Anthony no parecía haber comprendido la pregunta. Si bien, por descontado, la había oído, intuía que implicaba mucho más de cuanto parecía expresar.
—Ha visto… —repitió Charmian.
—En resumen, Charmian —exclamó Godfrey previendo la posibilidad de una contradicción entre la respuesta de Anthony y la precedente afirmación de la señora Pettigrew.
Precisamente en este sentido, él estaba verdaderamente obsesionado por la preocupación de prevenir un posible conflicto entre las dos mujeres. Su comodidad, el proceso regular de su vida dependían de la permanencia de Anthony en su casa. Si ella se despedía, él, probablemente, habría de renunciar a la casa y acabaría en una posada. Por otra parte, ahora que habían conseguido conquistar a Mabel Pettigrew debían conservarla, pues, de otra manera, Charmian acabaría retirándose en un pensionado.
—En definitiva, Charmian, no queremos más discusiones sobre tus pildoras —exclamó Godfrey.
—¿Qué decía de la bandeja del té, señora Colston?
—¿Había algo en la bandeja cuando, desde mi cuarto, se la han llevado abajo?
—Claro que no había nada en la bandeja —interrumpió Mabel Pettigrew—. Yo volví a colocar en la botellita las dos pildoras que usted se olvidó de tomar.
—En la bandeja había una taza y un platito.
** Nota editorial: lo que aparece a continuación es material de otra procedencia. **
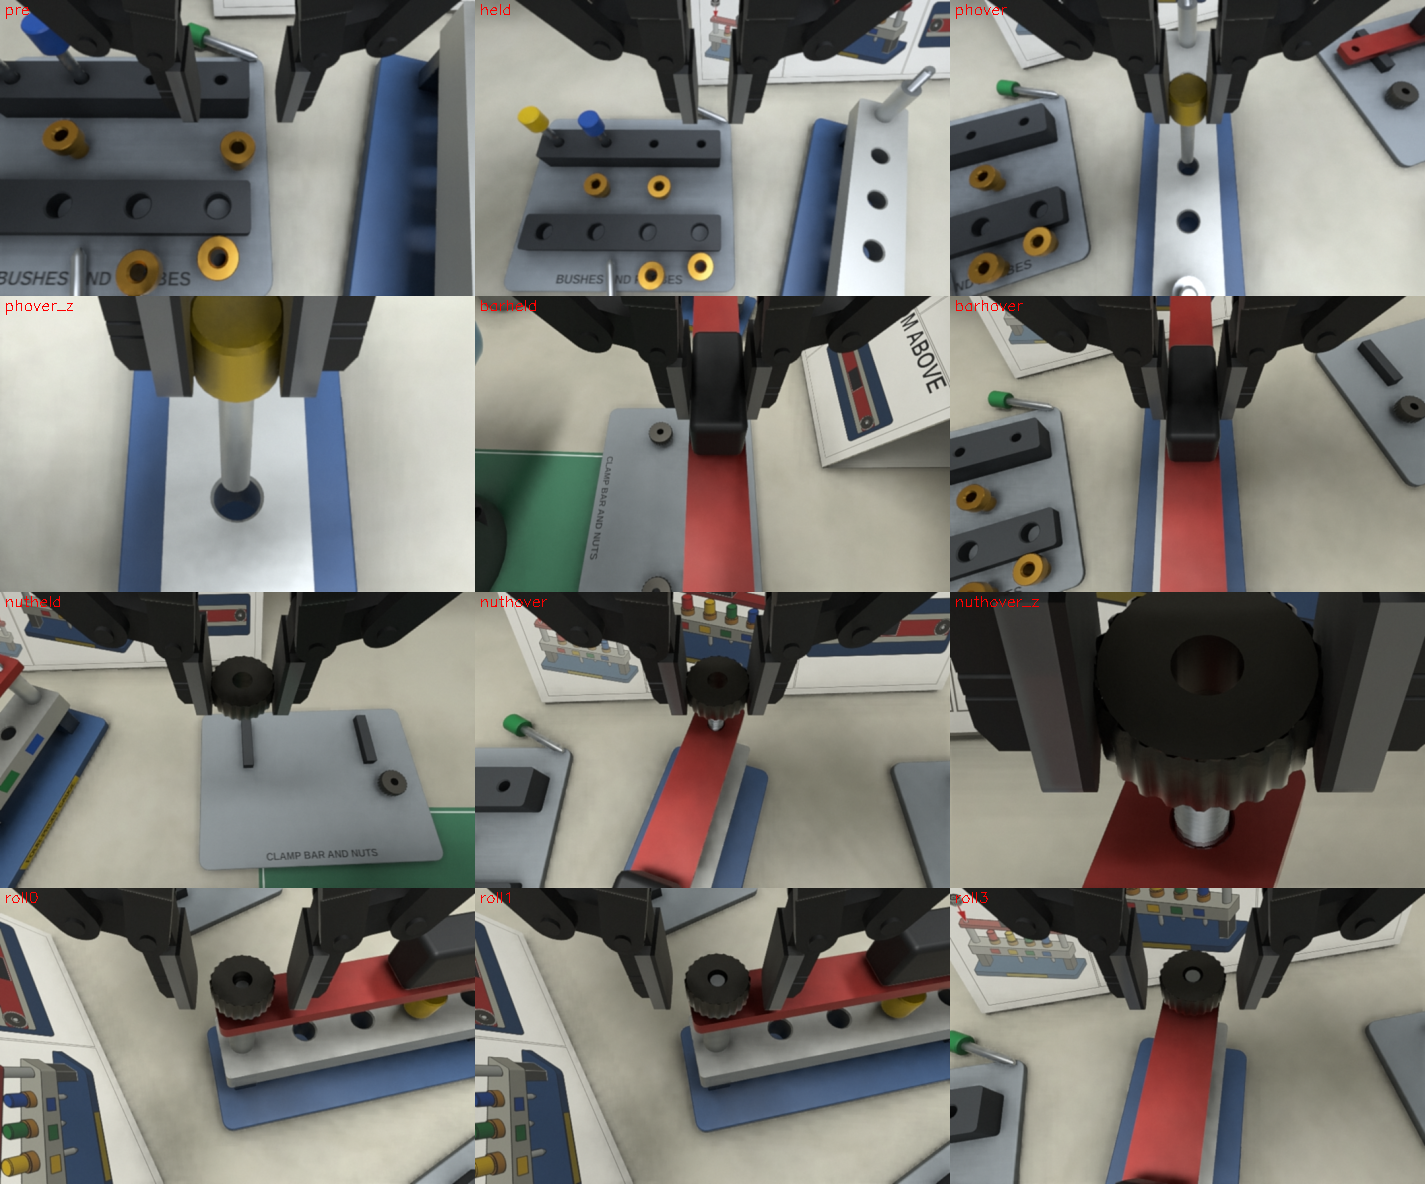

Lo ha llevado abajo la señora Pettigrew —dijo Anthony, esforzándose para contestar con la mayor precisión posible a preguntas que la dejaban todavía algo perpleja.
La señora Pettigrew empezó a disponer ruidosamente la vajilla de la colación sobre la bandeja de Anthony, y le dijo:
—Venga, querida, que tenemos trabajo.
Anthony intuyó que, en cierto modo, había defraudado lo que de ella esperaba Charmian, y mientras seguía a Mabel Pettigrew fuera de la habitación, hizo una mueca.
—Observa qué jaleo has armado —dijo Godfrey, cuando las dos ya habían dejado la habitación—. La señora Pettigrew estaba muy impaciente. Si la perdemos…
—¡Ah! —exclamó Charmian—. ¡Estás tomándote el desquite, Eric!
—Yo no soy Eric.
—Pero te tomas el desquite.
Quince años antes, cuando tenía setenta y uno, y su memoria había empezado a declinar ligeramente, Charmian se dio cuenta de que Godfrey se había puesto en contra de ella, como quien estuvo esperando la venganza largo tiempo. No creía que él fuera consciente de ello. La suya era una reacción instintiva contra los años durante los cuales había sido el marido de una mujer famosa y genial, y advertía que a continuación —gracias a ella— estaba recogiendo una cosecha que no había sembrado.